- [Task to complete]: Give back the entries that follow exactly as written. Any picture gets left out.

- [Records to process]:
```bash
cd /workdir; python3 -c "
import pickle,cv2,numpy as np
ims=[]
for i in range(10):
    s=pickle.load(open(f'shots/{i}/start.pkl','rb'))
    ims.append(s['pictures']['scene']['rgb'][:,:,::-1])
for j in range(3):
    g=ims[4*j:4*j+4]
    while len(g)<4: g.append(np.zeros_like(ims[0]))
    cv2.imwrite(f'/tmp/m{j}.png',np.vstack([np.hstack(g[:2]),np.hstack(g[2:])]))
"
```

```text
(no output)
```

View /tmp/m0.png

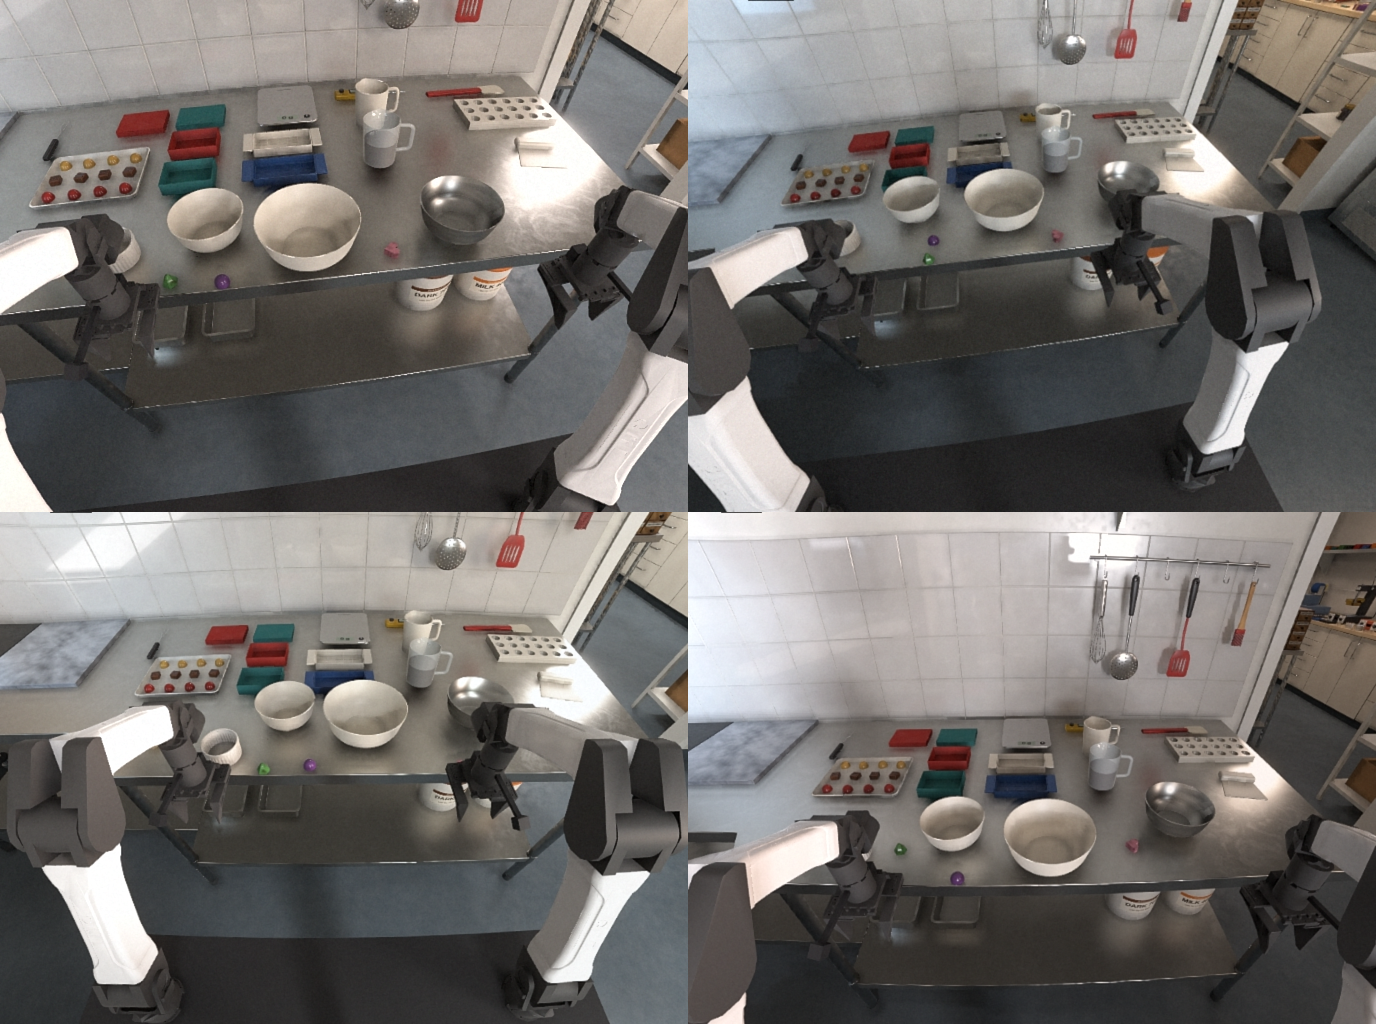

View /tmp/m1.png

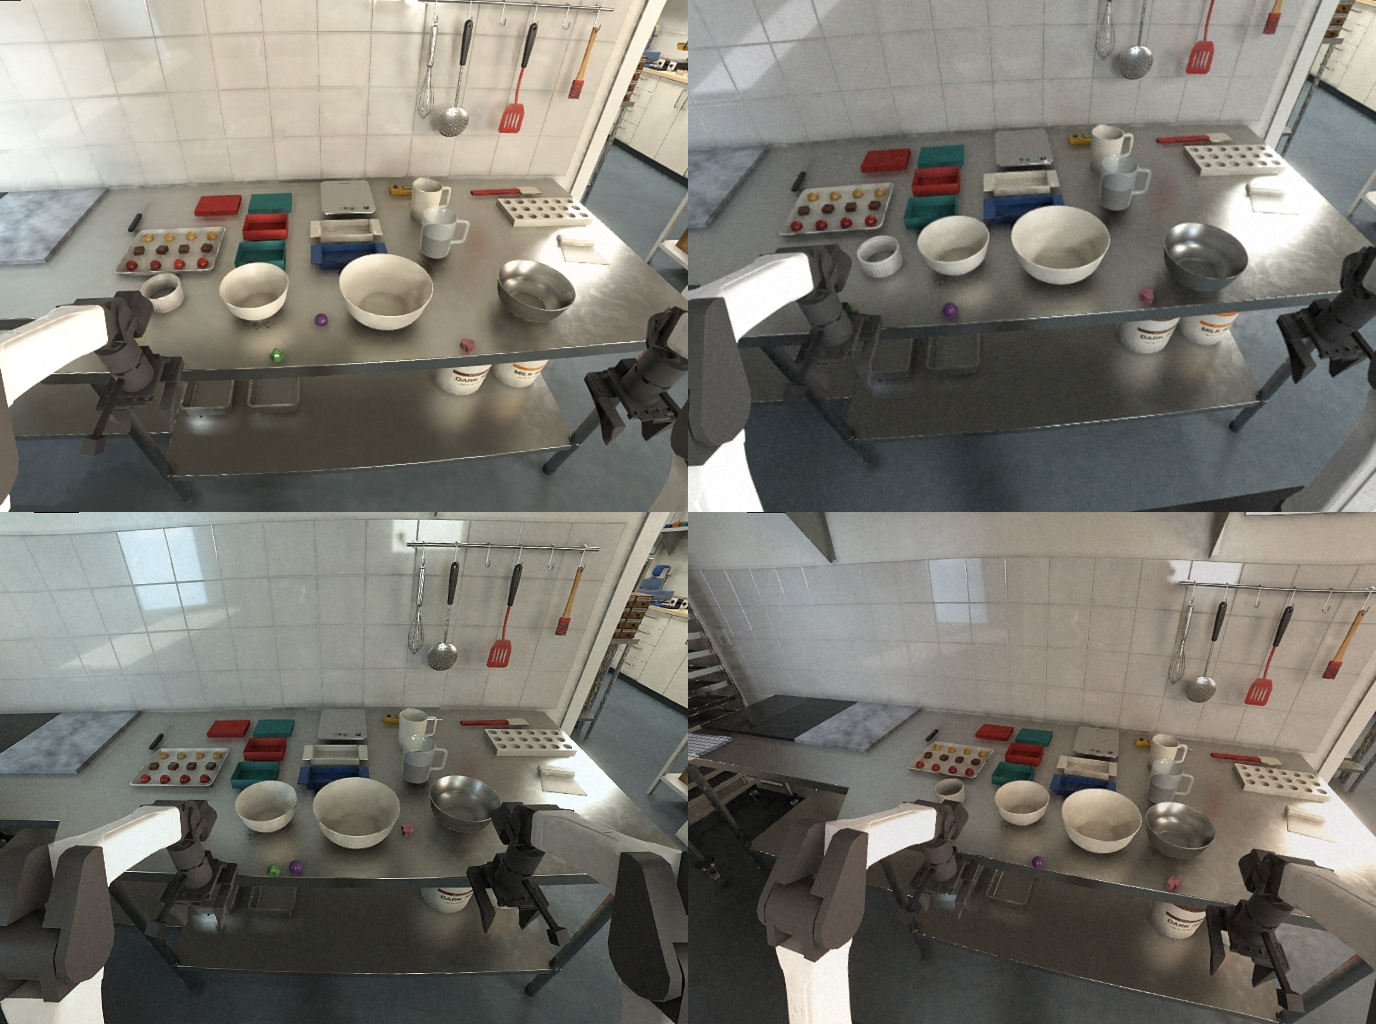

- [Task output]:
```bash
cd /workdir; python3 -c "
import pickle,cv2,numpy as np
ims=[]
for i in range(10):
    s=pickle.load(open(f'shots/{i}/start.pkl','rb'))
    ims.append(s['pictures']['scene']['rgb'][:,:,::-1])
for j in range(3):
    g=ims[4*j:4*j+4]
    while len(g)<4: g.append(np.zeros_like(ims[0]))
    cv2.imwrite(f'/tmp/m{j}.png',np.vstack([np.hstack(g[:2]),np.hstack(g[2:])]))
"
```

```text
(no output)
```

View /tmp/m0.png


View /tmp/m1.png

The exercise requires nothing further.